Department of Animal Science, Biotechnical Faculty, University of Ljubljana , Domžale, Slovenia .
OMICS. 2018 Jun;22(6):410-421. doi: 10.1089/omi.2018.0046. Epub 2018 May 10.
Harnessing the genomics big data requires innovation in how we extract and interpret biologically relevant variants. Currently, there is no established catalog of prioritized missense variants associated with deleterious protein function phenotypes. We report in this study, to the best of our knowledge, the first genome-wide prioritization of sequence variants with the most deleterious effect on protein function (potentially deleterious variants [pDelVars]) in nine vertebrate species: human, cattle, horse, sheep, pig, dog, rat, mouse, and zebrafish. The analysis was conducted using the Ensembl/BioMart tool. Genes comprising pDelVars in the highest number of examined species were identified using a Python script. Multiple genomic alignments of the selected genes were built to identify interspecies orthologous potentially deleterious variants, which we defined as the "ortho-pDelVars." Genome-wide prioritization revealed that in humans, 0.12% of the known variants are predicted to be deleterious. In seven out of nine examined vertebrate species, the genes encoding the multiple PDZ domain crumbs cell polarity complex component (MPDZ) and the transforming acidic coiled-coil containing protein 2 (TACC2) comprise pDelVars. Five interspecies ortho-pDelVars were identified in three genes. These findings offer new ways to harness genomics big data by facilitating the identification of functional polymorphisms in humans and animal models and thus provide a future basis for optimization of protocols for whole genome prioritization of pDelVars and screening of orthologous sequence variants. The approach presented here can inform various postgenomic applications such as personalized medicine and multiomics study of health interventions (iatromics).

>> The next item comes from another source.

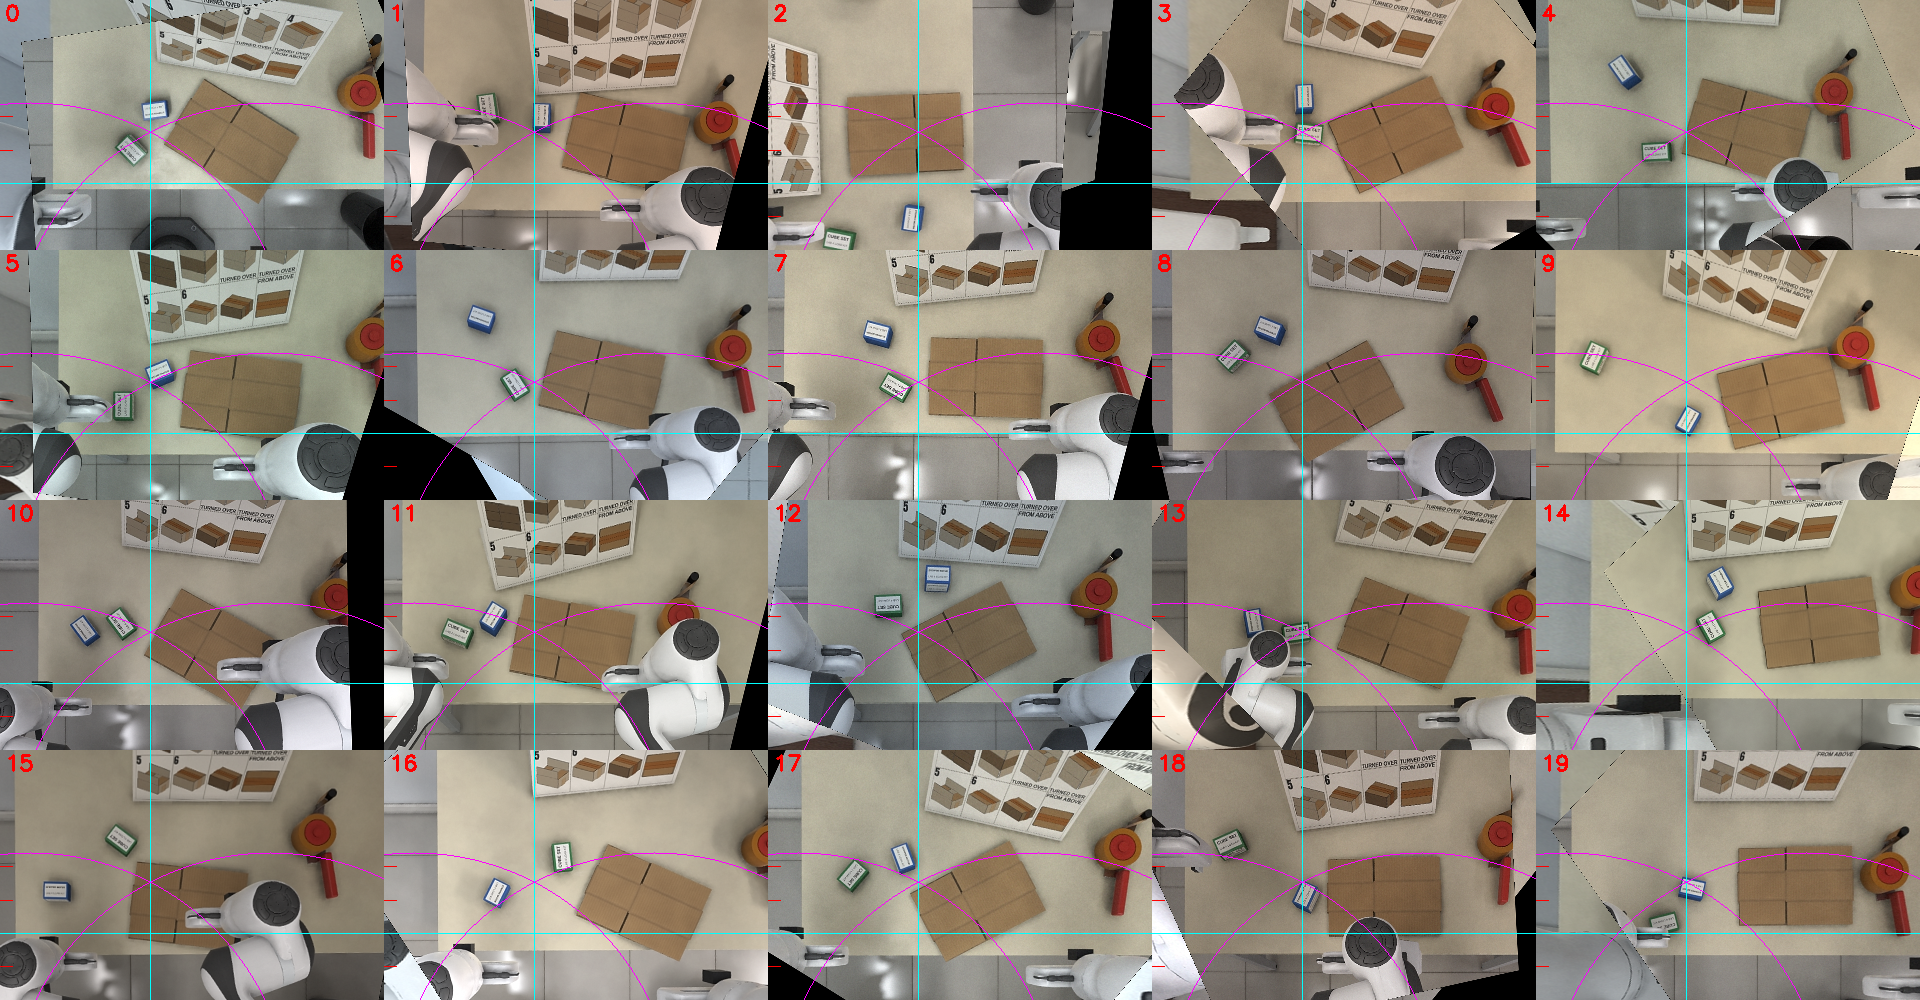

利用基因组学大数据需要创新我们提取和解释与生物相关变体的方法。目前,还没有建立与有害蛋白质功能表型相关的优先错义变体目录。我们在本研究中报告,据我们所知,这是首次在九个脊椎动物物种(人类、牛、马、绵羊、猪、狗、大鼠、小鼠和斑马鱼)中对具有最有害蛋白质功能影响的序列变体(潜在有害变体 [pDelVars])进行全基因组优先级排序。使用 Ensembl/BioMart 工具进行了分析。使用 Python 脚本确定了包含 pDelVars 的基因数量最多的基因。构建了选定基因的多个基因组比对,以识别种间同源潜在有害变体,我们将其定义为“ortho-pDelVars”。全基因组优先级排序显示,在人类中,预计有 0.12%的已知变体是有害的。在九个被检查的脊椎动物物种中的七个中,编码多 PDZ 结构域crumbs 细胞极性复合物成分(MPDZ)和转化酸性卷曲螺旋蛋白 2(TACC2)的基因包含 pDelVars。在三个基因中鉴定了五个种间 ortho-pDelVars。这些发现通过促进人类和动物模型中功能多态性的鉴定,为优化全基因组 pDelVars 优先级排序和同源序列变体筛选的协议提供了未来的基础,从而为利用基因组学大数据提供了新方法。这里提出的方法可以为各种后基因组应用提供信息,如个性化医疗和健康干预(iatromics)的多组学研究。